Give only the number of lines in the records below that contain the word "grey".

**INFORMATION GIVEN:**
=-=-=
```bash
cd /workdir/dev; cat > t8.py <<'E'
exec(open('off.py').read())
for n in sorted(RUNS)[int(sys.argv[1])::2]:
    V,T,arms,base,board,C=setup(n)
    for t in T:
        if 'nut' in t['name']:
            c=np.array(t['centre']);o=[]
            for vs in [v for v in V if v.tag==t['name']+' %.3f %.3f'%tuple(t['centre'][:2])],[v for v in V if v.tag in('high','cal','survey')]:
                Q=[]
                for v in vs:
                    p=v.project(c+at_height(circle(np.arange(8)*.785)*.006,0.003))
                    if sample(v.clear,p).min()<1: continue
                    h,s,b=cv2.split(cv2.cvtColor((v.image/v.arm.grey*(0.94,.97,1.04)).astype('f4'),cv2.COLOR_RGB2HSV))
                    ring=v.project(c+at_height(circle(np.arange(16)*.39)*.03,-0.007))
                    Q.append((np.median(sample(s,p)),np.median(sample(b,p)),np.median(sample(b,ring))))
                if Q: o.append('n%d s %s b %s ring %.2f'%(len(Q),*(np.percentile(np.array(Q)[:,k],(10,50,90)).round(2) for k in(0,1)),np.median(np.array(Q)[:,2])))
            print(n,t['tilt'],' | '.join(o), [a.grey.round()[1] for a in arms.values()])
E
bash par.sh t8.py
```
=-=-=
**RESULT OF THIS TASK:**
2